L'esposizione permanente di maioliche di Palazzo Chigi, a San Quirico d'Orcia, raccoglie un prezioso insieme di ceramiche realizzate in area senese nel Settecento. Allestita al secondo piano nelle suggestive stanze delle Allegorie dell'Autunno e dell'Estate, la mostra si distingue per l'omogeneità cronologica e la coerenza stilistica tra i pezzi esposti, databili quasi tutti alla prima metà del XVIII secolo. Le opere provengono in gran parte dalla vaseria di Fonte alla Vena di San Quirico d’Orcia di proprietà della famiglia Chigi Zondadari, e da varie botteghe artigiane della città di Siena.
Le ceramiche raccontano storie di artigiani del passato, di mani che hanno lavorato con amore e maestria, tramandando segreti e tecniche da una generazione all’altra. Sono testimonianze di un patrimonio culturale che continua a vivere e a evolversi, arricchendo la nostra contemporaneità con la sua autenticità.
Quattro esemplari datati, appartenenti al nucleo principale della collezione, offrono importanti riferimenti cronologici utili a contestualizzare l'intero insieme: un piattino, dipinto prevalente in verde ramina, con raffigurato un uccellino tra la vegetazione, datato 1714; un grande piatto, in monocromia blu, con la raffigurazione di una lepre che corre, datato 1727; un piatto in policromia, con mazzetto di fiori al centro, datato 1730 e un vasetto biansato, a decorazione floreale policroma, datato 1747.
La collezione comprende una varietà di tipologie morfologiche e funzionali, rappresentative di oggetti d’uso quotidiano in diversi contesti sociali.

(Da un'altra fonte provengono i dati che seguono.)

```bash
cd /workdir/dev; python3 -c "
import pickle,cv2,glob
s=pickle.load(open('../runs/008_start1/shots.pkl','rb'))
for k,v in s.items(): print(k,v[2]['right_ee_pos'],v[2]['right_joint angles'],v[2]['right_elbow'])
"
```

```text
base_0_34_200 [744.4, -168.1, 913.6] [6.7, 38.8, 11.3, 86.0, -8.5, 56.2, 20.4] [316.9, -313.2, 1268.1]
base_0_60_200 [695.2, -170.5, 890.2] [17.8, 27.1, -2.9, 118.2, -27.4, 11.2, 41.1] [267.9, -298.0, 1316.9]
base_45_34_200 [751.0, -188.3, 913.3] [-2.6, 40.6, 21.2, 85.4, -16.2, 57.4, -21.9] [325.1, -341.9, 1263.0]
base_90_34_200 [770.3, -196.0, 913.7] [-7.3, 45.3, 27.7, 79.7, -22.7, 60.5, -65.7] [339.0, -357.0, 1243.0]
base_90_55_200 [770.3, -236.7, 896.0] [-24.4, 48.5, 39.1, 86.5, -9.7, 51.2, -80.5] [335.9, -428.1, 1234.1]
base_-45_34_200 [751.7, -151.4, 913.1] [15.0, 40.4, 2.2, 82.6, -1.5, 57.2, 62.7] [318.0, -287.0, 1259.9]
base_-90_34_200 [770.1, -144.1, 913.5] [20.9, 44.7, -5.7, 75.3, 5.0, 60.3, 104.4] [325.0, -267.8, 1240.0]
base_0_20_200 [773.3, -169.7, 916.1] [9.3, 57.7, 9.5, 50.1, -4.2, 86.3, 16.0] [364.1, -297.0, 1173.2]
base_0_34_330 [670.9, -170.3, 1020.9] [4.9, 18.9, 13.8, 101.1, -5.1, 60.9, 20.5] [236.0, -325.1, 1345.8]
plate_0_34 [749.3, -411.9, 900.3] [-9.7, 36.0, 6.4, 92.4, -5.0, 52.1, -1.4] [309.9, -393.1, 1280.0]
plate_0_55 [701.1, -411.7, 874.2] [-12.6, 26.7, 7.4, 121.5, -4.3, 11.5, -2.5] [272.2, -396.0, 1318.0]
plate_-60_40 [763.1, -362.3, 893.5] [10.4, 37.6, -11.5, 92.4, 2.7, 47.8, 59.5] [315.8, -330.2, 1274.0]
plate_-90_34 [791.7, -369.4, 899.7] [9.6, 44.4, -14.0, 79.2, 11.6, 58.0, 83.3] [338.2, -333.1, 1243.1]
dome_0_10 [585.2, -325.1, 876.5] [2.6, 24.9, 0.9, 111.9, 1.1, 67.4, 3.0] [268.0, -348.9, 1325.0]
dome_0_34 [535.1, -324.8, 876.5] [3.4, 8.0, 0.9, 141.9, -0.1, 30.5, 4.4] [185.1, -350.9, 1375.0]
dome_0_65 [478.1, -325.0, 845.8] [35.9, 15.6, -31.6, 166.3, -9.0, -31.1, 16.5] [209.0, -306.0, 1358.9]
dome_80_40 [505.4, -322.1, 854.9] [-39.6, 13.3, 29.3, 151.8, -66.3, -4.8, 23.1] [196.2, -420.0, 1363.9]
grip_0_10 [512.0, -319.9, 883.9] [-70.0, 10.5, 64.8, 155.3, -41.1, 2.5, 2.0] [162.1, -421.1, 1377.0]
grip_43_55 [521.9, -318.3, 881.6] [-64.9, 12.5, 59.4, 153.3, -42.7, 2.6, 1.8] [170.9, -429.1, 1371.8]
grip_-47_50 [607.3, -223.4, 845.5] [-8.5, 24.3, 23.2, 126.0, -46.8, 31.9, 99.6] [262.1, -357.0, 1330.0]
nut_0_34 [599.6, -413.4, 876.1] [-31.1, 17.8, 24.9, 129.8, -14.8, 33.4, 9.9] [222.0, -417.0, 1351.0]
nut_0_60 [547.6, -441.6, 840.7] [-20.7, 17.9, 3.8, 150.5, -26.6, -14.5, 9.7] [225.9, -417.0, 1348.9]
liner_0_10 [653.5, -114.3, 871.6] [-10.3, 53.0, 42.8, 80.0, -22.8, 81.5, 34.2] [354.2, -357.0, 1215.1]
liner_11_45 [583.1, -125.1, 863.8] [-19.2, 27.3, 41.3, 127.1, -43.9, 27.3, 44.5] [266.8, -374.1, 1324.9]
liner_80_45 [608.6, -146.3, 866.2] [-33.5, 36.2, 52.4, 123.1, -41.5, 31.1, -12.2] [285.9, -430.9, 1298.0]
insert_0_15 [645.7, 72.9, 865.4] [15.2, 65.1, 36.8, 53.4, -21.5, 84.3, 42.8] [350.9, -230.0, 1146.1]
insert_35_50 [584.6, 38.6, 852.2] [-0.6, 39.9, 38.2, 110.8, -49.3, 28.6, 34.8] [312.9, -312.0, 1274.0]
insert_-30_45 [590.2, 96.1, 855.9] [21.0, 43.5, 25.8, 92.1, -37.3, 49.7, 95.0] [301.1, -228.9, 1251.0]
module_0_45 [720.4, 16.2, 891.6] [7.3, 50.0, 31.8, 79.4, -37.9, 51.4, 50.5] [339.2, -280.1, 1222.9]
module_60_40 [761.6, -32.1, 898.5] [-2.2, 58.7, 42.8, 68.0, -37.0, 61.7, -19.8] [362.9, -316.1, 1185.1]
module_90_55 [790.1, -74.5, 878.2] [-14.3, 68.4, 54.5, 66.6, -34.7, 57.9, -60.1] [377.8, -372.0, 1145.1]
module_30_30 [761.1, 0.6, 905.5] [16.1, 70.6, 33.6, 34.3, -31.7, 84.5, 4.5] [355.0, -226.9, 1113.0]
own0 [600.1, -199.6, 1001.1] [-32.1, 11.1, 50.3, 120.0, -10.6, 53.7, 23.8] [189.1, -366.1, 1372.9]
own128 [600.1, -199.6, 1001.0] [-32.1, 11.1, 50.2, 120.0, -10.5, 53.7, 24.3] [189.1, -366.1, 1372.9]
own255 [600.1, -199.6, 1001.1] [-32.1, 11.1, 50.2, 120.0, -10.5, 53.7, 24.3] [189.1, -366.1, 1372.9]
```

Spiccano, in particolare, i manufatti destinati alla tavola delle famiglie più agiate. Tra questi, le crespine — coppe baccellate impiegate per contenere frutta e, al contempo, abbellire la tavola — costituiscono la forma più rappresentata, con ben diciannove esemplari.
La maggior parte di questi oggetti sono caratterizzati da decorazioni policrome, il cui impianto figurativo comprende scenette agresti, secondo il gusto dell’epoca, con uccellini, lepri o cani in corsa, ma anche putti, caseggiati rurali, mazzetti di fiori, o la tipica Rosa dei Venti, generalmente circoscritti entro un tondo o disposti al centro del manufatto.
Fanno parte della raccolta anche tre acquasantiere, una completa e due frammentate, frequentemente utilizzate in ambienti domestici. Due orcioli decorati in monocromia azzurra, impiegati per la conservazione di medicamenti, testimoniano l’uso delle maioliche in ambito farmaceutico e ospedaliero.
A chiudere l'esposizione, alcuni oggetti presumibilmente legati all’attività del noto pittore romano Bartolomeo Terchi, che per quasi otto anni, dal gennaio 1717 fino agli ultimi mesi del 1724, condusse la vaseria di Fonte alla Vena, affidatagli dai Chigi Zondadari. Si tratta anzitutto di un piattino istoriato, due piastre ovali con raffigurati personaggi tratti da incisioni di Giovanni Battista Galestruzzi (1615-1669) e tre piastrelle con i tipici paesaggi con viandanti.